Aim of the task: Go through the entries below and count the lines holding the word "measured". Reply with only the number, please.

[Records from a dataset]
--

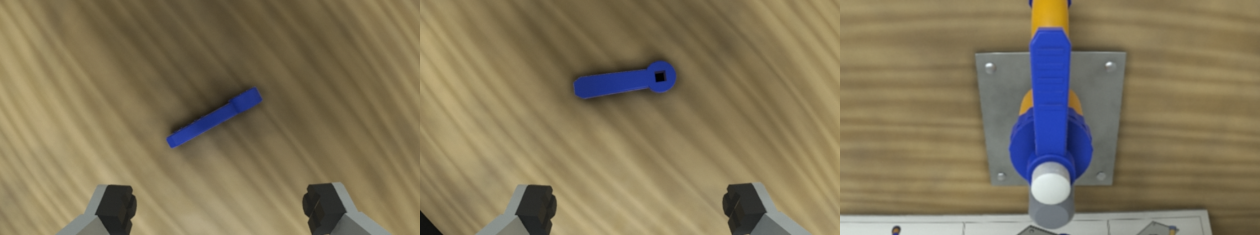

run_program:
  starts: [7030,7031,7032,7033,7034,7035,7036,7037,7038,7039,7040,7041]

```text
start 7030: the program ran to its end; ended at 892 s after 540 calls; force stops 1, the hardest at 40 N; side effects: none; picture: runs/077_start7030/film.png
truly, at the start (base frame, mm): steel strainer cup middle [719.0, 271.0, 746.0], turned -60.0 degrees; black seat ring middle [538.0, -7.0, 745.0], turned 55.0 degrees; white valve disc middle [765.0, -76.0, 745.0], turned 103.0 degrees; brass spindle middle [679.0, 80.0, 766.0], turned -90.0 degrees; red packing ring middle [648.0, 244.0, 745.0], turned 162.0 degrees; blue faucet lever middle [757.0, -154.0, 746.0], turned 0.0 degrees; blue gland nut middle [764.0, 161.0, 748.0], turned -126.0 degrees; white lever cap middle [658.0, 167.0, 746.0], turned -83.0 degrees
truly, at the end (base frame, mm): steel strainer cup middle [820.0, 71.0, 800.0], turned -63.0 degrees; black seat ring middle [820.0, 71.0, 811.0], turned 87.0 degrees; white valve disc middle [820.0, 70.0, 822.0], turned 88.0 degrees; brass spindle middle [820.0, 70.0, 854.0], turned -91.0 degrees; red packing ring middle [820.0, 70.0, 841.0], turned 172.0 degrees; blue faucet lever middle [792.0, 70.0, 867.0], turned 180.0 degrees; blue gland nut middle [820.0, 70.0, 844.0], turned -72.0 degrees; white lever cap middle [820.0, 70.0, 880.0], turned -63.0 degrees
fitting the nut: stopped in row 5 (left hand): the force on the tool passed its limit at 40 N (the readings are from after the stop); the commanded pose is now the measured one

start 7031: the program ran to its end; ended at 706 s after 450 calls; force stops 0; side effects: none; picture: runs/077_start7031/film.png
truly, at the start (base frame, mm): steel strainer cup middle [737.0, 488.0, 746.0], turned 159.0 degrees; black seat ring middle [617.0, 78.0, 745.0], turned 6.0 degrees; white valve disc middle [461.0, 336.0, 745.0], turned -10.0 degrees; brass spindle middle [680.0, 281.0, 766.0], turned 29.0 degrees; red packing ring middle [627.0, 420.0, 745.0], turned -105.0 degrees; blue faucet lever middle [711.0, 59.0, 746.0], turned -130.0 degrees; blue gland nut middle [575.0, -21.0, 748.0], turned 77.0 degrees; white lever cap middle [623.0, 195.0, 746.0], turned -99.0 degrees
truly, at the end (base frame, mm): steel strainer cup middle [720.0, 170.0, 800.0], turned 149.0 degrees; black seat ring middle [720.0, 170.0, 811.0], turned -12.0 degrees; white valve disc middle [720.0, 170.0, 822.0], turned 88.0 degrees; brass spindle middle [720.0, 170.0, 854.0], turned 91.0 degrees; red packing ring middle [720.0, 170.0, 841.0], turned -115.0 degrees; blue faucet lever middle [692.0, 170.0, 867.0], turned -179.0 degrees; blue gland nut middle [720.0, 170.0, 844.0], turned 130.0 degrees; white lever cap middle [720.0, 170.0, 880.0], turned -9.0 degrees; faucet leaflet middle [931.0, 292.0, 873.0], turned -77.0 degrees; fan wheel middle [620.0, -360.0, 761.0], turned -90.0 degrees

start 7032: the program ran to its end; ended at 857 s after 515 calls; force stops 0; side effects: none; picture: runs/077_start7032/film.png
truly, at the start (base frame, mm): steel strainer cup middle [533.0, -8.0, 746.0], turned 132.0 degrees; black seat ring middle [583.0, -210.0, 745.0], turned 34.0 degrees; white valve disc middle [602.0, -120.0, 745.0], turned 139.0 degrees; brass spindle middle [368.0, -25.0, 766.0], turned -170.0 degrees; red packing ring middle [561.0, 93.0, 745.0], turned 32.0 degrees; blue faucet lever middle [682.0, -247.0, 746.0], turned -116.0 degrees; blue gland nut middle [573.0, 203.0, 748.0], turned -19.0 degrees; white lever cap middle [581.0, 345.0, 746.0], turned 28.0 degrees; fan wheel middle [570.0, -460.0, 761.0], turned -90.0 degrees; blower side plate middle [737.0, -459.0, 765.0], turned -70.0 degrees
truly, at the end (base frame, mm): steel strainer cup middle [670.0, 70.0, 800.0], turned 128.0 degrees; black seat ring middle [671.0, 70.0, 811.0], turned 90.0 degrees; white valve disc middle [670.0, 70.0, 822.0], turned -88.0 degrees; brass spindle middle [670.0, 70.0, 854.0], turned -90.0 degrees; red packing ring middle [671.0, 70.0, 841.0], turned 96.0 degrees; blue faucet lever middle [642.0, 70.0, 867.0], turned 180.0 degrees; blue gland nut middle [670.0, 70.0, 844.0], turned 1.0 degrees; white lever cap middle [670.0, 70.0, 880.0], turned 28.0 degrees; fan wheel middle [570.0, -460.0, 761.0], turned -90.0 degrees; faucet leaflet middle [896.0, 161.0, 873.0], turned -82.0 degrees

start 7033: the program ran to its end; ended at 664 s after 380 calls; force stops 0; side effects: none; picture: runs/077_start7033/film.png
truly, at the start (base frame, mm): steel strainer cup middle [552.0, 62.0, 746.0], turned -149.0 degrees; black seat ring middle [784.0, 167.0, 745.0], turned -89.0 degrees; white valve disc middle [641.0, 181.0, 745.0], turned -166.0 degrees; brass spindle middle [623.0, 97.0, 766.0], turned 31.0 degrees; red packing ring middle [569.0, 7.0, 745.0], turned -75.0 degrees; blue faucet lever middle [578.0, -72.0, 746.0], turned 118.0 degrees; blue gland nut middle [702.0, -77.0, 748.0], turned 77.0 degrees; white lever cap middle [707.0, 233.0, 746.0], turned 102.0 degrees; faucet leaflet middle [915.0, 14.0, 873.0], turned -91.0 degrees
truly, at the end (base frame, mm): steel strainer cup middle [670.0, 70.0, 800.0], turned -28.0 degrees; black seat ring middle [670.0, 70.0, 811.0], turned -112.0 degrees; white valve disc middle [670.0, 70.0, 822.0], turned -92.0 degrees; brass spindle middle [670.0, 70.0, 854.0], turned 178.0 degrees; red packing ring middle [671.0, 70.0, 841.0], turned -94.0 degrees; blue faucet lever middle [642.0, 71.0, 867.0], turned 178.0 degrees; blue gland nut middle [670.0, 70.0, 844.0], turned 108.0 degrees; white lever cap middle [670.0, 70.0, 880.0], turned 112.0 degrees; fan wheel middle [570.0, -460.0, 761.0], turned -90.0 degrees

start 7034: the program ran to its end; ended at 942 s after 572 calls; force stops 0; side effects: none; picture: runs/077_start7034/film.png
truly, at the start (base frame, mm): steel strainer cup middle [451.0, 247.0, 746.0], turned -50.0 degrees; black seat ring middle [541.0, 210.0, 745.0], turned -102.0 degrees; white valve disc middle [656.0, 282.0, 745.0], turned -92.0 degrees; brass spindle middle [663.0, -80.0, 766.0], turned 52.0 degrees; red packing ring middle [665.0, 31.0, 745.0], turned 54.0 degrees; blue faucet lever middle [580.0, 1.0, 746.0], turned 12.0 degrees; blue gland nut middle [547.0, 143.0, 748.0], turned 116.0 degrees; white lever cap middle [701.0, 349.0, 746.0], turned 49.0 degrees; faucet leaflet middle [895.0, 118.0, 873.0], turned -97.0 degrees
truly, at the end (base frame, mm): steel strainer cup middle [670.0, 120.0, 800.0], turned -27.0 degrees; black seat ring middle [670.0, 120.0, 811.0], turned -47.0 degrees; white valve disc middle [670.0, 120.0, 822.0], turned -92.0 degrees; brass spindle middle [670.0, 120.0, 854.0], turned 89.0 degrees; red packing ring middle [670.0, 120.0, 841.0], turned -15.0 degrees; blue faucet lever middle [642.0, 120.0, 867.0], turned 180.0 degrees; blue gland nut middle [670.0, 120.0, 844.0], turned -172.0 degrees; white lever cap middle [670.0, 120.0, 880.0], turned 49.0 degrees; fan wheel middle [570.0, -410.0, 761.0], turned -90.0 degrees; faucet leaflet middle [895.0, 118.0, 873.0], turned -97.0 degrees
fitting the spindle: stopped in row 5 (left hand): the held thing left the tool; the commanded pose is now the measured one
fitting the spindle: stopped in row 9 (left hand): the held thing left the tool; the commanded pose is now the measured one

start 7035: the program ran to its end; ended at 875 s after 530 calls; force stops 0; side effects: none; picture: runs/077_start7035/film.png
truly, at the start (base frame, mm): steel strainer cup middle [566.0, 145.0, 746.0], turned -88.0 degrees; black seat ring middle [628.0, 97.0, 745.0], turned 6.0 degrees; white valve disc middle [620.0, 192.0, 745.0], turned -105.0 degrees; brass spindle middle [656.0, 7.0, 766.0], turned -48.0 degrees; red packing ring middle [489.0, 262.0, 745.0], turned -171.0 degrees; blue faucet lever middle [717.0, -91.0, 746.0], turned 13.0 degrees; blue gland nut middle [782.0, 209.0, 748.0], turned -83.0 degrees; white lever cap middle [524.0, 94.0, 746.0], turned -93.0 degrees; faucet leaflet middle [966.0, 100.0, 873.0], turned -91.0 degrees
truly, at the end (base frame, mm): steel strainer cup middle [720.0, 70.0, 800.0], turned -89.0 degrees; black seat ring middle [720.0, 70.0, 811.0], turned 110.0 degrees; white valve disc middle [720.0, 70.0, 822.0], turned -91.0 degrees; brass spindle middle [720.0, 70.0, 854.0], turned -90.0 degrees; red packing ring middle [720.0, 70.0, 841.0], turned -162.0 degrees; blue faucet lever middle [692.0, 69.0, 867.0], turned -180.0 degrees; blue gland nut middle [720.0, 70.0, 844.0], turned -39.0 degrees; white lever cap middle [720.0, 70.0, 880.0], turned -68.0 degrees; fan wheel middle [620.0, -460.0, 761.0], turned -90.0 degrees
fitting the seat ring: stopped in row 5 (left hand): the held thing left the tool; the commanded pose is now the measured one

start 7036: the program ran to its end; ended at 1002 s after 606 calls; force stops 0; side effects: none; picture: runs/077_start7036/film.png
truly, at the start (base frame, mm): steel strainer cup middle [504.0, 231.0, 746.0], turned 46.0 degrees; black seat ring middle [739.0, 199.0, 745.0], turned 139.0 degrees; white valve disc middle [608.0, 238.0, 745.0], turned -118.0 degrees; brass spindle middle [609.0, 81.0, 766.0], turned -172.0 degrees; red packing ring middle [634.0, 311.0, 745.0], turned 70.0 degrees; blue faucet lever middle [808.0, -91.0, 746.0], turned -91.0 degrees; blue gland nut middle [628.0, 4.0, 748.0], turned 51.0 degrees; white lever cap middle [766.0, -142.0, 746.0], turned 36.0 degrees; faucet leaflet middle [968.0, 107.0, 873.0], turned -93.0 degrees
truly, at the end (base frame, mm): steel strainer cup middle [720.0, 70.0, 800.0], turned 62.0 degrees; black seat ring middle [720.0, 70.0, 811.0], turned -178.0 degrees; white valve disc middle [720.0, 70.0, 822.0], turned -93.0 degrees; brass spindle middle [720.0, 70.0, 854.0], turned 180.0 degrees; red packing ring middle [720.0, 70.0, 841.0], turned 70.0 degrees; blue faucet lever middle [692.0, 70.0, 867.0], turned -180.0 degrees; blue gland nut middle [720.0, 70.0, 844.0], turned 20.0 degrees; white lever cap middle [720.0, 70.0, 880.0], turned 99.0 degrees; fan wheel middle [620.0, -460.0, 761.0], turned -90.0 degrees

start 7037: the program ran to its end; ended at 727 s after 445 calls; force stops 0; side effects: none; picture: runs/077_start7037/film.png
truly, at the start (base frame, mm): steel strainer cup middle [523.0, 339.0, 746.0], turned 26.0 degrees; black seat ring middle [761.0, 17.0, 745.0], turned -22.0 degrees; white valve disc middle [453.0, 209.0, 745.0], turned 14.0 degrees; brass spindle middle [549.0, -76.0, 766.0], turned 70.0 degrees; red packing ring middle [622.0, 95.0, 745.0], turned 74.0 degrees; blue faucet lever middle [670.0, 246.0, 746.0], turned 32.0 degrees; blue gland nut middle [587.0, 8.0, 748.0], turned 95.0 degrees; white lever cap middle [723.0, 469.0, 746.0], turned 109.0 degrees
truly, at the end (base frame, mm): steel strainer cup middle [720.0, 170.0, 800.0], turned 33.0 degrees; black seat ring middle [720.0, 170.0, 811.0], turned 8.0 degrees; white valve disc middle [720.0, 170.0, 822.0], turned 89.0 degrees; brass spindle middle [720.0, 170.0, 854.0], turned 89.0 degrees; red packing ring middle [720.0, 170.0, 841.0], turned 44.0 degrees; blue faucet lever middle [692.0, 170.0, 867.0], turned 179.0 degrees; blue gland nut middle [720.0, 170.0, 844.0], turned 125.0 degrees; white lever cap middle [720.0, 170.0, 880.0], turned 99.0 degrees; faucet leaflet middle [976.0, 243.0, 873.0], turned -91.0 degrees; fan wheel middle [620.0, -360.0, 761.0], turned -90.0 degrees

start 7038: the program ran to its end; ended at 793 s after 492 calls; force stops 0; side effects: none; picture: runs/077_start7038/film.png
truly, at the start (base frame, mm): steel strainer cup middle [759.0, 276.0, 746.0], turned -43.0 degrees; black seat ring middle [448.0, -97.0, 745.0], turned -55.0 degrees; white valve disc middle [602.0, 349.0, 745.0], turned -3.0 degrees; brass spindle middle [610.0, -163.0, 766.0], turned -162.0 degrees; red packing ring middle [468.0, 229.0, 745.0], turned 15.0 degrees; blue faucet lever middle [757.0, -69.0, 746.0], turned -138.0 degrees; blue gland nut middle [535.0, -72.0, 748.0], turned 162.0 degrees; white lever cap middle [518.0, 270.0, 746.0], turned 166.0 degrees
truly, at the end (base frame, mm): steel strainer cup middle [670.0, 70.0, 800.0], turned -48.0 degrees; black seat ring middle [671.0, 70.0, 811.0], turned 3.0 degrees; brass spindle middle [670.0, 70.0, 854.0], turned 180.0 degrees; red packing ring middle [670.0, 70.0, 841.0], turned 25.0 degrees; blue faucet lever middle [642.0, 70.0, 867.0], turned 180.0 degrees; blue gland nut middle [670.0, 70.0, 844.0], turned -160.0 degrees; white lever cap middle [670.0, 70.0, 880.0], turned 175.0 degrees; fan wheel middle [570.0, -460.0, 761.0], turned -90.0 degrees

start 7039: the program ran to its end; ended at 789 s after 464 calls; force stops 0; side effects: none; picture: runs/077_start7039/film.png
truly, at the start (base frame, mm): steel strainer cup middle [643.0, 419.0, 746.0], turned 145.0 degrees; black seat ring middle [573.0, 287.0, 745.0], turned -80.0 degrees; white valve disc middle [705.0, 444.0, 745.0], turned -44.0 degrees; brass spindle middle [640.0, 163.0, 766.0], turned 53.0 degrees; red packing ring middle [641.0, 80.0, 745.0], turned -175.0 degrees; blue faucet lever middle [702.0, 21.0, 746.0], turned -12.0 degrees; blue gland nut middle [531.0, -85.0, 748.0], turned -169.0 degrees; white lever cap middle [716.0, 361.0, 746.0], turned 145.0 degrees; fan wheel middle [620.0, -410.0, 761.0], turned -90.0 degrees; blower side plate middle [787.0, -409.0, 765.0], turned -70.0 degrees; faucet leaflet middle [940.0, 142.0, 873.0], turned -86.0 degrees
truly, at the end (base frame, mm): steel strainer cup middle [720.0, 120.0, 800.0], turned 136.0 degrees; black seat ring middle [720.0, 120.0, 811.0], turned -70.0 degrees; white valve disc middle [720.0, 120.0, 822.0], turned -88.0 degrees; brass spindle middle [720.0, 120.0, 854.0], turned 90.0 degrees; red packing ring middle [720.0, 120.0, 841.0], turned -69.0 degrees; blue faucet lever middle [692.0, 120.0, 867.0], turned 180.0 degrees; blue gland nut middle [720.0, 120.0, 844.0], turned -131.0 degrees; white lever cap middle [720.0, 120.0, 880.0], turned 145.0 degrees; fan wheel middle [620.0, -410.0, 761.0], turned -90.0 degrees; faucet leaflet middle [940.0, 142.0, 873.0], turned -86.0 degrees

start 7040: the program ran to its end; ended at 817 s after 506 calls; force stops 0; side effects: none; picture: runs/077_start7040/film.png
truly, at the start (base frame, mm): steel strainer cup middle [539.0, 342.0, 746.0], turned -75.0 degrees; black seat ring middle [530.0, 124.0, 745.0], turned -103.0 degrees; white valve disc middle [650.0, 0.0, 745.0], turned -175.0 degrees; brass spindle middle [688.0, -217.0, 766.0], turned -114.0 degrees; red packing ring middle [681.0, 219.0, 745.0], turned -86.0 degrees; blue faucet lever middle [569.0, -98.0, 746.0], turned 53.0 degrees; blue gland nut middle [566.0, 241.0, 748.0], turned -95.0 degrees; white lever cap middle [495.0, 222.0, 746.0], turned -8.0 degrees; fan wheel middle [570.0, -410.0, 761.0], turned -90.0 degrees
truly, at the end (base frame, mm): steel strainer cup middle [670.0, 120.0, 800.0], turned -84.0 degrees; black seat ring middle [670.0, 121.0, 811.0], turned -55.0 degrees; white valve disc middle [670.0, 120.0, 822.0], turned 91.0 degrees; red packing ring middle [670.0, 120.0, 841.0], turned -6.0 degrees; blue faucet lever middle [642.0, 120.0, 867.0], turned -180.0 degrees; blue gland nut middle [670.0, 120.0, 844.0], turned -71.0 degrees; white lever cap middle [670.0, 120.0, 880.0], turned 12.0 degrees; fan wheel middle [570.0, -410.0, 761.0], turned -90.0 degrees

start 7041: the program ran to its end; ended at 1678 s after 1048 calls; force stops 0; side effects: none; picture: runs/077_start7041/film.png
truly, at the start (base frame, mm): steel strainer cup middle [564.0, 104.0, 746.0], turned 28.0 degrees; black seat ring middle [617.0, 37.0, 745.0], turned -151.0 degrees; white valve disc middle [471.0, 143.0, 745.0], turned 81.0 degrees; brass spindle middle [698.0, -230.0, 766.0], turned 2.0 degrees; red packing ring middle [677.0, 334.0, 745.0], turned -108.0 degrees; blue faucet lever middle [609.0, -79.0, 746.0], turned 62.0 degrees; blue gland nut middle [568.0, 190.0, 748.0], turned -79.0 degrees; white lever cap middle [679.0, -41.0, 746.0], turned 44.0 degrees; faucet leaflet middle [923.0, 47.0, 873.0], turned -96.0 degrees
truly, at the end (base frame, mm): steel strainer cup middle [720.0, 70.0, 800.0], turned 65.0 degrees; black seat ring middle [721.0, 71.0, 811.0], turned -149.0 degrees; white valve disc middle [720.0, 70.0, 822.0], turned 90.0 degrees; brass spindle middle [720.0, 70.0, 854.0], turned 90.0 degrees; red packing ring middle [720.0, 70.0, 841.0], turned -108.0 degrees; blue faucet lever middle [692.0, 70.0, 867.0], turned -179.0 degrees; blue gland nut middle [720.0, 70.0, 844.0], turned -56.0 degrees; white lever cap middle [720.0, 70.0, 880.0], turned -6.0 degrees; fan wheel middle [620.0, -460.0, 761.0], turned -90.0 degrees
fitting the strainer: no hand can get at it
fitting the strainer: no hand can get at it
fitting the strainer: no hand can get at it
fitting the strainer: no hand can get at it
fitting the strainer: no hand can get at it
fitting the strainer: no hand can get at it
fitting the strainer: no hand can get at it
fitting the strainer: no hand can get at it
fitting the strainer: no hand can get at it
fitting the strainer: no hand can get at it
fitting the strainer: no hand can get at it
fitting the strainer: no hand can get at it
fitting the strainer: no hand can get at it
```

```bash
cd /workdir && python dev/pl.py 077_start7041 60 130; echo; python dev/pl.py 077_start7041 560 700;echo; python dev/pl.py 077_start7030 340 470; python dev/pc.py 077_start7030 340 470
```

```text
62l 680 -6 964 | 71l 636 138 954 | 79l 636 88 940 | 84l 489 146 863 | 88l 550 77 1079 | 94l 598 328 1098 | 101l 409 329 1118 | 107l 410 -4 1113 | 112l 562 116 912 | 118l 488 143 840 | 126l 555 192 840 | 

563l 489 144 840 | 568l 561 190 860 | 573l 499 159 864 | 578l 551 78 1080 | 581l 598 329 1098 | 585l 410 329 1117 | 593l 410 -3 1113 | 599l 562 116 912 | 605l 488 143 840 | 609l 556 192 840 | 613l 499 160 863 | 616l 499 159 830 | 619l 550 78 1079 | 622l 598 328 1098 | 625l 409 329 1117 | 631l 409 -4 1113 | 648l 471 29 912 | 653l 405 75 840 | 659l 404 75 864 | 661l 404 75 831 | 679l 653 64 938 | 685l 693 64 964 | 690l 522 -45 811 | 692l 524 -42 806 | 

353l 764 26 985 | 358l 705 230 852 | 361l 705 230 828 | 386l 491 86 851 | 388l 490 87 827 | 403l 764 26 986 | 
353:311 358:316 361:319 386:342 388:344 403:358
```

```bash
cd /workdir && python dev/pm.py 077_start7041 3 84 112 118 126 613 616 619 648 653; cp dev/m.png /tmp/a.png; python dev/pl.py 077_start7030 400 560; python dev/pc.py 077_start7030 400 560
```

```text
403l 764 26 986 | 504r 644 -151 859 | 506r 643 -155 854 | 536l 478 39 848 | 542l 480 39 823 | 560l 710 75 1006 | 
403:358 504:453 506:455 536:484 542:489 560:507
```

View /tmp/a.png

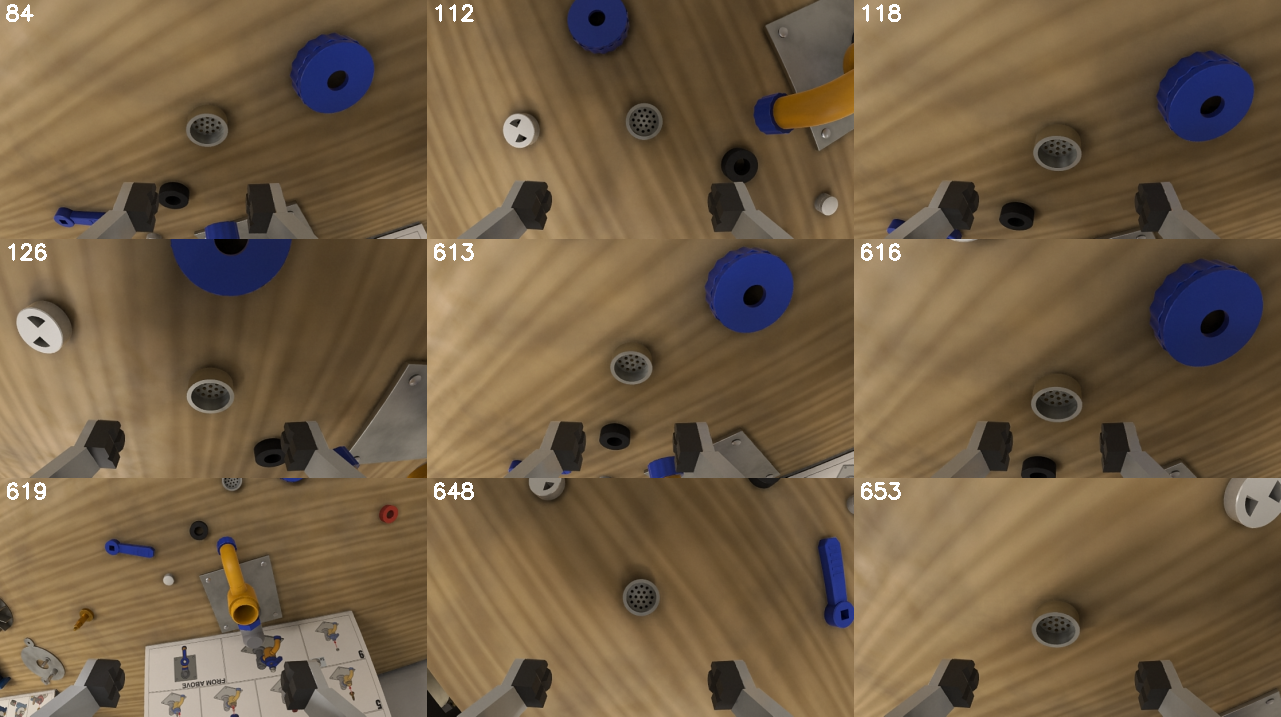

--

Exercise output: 4